О, мягкость буклей вьющихся растений,

Собой овивших окна и балкон!

Пред домом отцветал куст астр осенний,

Сад мёдом резеды был напоен.

Развёртывался вечер бархатканью.

Картины, стены — в пламени огня,

Бросаемого солнцем. Прикасанье

Рук сумерек пред истеченьем дня.

Забыты пальцы на клавиатуре.

Сквозь сумерки я видеть их не мог.

Они аккорды взяли. Как в лазури

На острове, мы — каждый одинок.

Сидели мы с закрытыми глазами.

Круг сузился. Возникли грёз миры,

Миры, воображаемые нами…

О, как хотел бы я твоей игры!

Но сильной, но проникнутой алканьем,

Огнём тем самым, жгущим душу мне.

Что душу оэкстазило пыланьем?

Забыв друг друга, стихли в грёзосне.

Забыты пальцы на клавиатуре.

Сквозь сумерки я видеть их не мог.

Они аккорды взяли. Как в лазури

На острове, мы — каждый одинок.

Одно осеннее воспоминание

II.

В осенний час, когда световенок

Распространён над городом в тумане,

Брожу в дожде, весь мокрый, одинок.

Я вижу взгляд: «О, Боже! где скитаний

Моих конец? Ах, мимо, игр клубок!

Боль тмит глаза, и грудь — в разрывной ране.
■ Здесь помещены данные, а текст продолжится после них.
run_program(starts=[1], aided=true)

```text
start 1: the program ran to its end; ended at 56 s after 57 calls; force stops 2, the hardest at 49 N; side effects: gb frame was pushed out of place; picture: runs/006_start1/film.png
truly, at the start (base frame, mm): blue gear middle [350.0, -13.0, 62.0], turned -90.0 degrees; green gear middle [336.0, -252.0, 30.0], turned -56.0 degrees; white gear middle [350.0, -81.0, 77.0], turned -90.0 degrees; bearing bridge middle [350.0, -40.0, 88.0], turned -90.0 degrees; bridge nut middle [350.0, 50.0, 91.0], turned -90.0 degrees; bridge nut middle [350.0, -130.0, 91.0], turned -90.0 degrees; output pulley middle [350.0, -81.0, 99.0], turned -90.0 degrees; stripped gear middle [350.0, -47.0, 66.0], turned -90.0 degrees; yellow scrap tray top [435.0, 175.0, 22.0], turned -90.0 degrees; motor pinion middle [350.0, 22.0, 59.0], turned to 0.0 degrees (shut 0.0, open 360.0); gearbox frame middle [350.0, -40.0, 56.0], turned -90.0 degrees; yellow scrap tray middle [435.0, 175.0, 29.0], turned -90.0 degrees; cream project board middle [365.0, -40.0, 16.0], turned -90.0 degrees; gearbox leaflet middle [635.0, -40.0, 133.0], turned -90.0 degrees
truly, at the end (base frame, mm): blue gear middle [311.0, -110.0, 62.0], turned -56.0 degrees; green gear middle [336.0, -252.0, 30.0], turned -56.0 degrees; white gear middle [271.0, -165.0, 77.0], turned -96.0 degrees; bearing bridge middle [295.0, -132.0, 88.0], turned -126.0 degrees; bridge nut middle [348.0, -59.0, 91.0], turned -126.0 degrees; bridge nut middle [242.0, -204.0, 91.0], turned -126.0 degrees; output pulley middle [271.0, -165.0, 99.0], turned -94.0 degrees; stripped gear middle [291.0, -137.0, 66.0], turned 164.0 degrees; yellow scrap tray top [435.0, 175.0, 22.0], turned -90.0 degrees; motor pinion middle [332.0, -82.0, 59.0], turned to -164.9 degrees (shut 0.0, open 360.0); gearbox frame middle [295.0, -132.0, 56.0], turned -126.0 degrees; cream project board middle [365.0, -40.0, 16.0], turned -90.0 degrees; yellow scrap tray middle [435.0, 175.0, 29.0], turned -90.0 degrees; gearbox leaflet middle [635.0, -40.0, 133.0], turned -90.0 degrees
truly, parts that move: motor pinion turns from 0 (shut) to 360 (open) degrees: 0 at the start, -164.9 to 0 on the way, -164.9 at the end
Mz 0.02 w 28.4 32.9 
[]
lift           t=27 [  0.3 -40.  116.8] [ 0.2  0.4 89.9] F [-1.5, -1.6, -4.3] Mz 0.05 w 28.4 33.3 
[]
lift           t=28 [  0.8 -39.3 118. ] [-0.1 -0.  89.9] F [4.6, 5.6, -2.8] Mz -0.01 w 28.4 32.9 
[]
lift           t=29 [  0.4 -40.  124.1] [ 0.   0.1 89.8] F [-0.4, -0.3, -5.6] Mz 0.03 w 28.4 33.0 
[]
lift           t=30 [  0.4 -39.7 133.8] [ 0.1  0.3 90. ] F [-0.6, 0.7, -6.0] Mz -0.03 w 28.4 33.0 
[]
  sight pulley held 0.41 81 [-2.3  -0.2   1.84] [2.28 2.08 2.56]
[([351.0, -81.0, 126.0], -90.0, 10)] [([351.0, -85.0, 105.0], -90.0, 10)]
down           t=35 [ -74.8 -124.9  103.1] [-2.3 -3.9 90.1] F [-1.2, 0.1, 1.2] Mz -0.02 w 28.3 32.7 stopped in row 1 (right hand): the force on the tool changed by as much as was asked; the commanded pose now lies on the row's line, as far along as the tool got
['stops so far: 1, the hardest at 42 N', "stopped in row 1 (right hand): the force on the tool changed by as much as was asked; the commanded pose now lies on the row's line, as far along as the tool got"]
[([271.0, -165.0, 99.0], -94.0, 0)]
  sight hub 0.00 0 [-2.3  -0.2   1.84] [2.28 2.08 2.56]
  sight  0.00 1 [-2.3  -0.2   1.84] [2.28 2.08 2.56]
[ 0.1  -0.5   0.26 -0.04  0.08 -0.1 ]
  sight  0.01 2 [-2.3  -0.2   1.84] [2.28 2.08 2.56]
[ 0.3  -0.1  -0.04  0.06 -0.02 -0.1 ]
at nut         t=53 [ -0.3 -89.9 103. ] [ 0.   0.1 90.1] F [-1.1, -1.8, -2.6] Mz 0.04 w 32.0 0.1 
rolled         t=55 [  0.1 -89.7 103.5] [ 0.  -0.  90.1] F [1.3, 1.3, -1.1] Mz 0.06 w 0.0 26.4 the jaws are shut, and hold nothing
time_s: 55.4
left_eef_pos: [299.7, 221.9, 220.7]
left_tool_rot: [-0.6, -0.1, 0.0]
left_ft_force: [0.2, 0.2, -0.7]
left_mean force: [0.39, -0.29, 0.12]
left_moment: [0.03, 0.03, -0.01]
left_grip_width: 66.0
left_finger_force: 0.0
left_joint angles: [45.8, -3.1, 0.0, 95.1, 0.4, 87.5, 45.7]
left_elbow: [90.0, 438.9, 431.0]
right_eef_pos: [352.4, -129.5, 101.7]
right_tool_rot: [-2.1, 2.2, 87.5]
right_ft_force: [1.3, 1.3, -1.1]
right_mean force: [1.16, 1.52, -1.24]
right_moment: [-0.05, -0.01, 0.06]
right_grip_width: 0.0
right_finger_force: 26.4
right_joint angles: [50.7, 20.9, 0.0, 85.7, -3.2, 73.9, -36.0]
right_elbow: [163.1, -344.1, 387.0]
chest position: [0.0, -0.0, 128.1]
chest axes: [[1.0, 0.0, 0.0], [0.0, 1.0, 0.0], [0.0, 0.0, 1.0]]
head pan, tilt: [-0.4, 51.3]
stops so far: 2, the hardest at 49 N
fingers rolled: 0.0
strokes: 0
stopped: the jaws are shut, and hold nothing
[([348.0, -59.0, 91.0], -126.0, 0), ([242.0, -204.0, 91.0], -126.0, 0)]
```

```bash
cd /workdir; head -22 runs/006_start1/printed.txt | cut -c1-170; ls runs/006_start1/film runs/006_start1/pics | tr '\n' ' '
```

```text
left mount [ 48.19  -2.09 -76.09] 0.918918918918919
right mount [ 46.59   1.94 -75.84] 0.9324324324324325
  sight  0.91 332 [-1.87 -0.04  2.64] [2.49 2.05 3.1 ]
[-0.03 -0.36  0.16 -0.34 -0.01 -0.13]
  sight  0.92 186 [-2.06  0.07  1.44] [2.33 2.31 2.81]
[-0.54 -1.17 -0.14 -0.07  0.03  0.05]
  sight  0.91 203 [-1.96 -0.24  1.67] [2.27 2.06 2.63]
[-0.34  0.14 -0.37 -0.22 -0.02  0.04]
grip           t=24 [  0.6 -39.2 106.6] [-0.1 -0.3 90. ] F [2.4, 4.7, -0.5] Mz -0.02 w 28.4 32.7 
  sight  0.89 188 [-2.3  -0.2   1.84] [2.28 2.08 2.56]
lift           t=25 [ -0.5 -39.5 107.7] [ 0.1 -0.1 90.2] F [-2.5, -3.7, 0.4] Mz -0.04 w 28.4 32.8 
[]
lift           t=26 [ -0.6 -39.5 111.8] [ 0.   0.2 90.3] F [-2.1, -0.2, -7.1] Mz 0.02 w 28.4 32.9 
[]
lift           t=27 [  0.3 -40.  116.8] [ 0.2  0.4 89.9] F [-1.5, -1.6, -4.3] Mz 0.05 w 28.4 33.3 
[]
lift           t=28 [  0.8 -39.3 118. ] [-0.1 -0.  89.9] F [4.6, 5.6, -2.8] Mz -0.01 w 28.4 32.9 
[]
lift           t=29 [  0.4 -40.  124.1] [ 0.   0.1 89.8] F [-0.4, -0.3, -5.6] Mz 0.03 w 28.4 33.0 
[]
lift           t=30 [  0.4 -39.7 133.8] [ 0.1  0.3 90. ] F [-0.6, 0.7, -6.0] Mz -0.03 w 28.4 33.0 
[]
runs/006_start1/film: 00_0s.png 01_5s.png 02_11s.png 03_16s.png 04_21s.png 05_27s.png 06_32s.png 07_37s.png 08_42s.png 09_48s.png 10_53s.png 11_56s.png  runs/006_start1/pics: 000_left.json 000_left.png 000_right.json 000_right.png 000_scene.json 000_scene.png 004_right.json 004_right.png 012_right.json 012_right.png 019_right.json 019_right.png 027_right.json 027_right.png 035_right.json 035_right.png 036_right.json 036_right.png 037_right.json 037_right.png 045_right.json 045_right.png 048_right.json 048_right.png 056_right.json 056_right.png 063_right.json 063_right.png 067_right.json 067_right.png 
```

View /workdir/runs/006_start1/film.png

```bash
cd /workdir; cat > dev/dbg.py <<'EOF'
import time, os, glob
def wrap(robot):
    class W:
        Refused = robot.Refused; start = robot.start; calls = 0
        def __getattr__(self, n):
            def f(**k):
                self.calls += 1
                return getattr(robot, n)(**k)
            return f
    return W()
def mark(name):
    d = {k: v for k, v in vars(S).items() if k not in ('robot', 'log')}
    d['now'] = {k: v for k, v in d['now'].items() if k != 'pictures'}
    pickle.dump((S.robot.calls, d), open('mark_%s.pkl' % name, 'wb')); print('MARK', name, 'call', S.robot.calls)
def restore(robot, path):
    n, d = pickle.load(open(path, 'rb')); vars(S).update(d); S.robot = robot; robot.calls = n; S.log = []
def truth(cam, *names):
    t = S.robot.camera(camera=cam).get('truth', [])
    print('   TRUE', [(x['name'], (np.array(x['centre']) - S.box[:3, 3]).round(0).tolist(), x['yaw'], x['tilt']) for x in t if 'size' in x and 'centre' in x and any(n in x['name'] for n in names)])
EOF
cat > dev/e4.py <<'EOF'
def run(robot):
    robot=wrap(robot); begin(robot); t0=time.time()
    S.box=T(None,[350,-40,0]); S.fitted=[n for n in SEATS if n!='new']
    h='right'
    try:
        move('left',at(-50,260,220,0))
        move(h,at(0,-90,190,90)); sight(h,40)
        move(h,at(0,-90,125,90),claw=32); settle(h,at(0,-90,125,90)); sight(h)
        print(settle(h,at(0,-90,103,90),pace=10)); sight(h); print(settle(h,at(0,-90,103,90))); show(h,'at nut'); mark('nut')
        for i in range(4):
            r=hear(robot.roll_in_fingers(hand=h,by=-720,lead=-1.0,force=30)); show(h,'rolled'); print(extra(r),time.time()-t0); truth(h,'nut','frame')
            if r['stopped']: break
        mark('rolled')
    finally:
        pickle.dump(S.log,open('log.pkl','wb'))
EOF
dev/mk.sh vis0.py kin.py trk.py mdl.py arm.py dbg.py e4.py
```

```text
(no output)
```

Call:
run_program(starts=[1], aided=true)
Девичье ложе в беспорядке. Ток

Ужасной страсти чуть на нем теплеет,

И, как от улицы неровной, ложность ног.

Ах, сброшено рукою, кровянеет

Белье. Как тело, сердце кровью бьёт,

И над любовью крест рука содеет.

Я не забуду никогда взгляд тот,

Что брошен в душу женскими глазами

Мне из толпы: как ржа — железо, жжёт.

По улицам, круги кружа кругами,

Иду с вопросом: «Кто, святая, ты ?»

Пронзильно ветер обдает волнами.

Ты, дорогая, ближе мне мечты.

Освобождение

Тишь в комнате.   Перед большим столом

Сидел всю ночь, сидел весь день.   Горела

Уютно лампа на столе.

Все звуки в доме распяты кругом.

Работа спит во мгле —

Свершенья ожидающее дело.

И в озеро, как холодок камней,

Вы, мысли эти поздние, упали.

Шли по воде еще круги.

Так ставни перед сердцем и в эмали

Дорогу солнца, — вкруг ни зги, —

Враждебный волхв замкнул рукой своей.

Так ночь сидел.   И день прошёл немым.

Забылось всё.   Мне тяжесть грудь давила.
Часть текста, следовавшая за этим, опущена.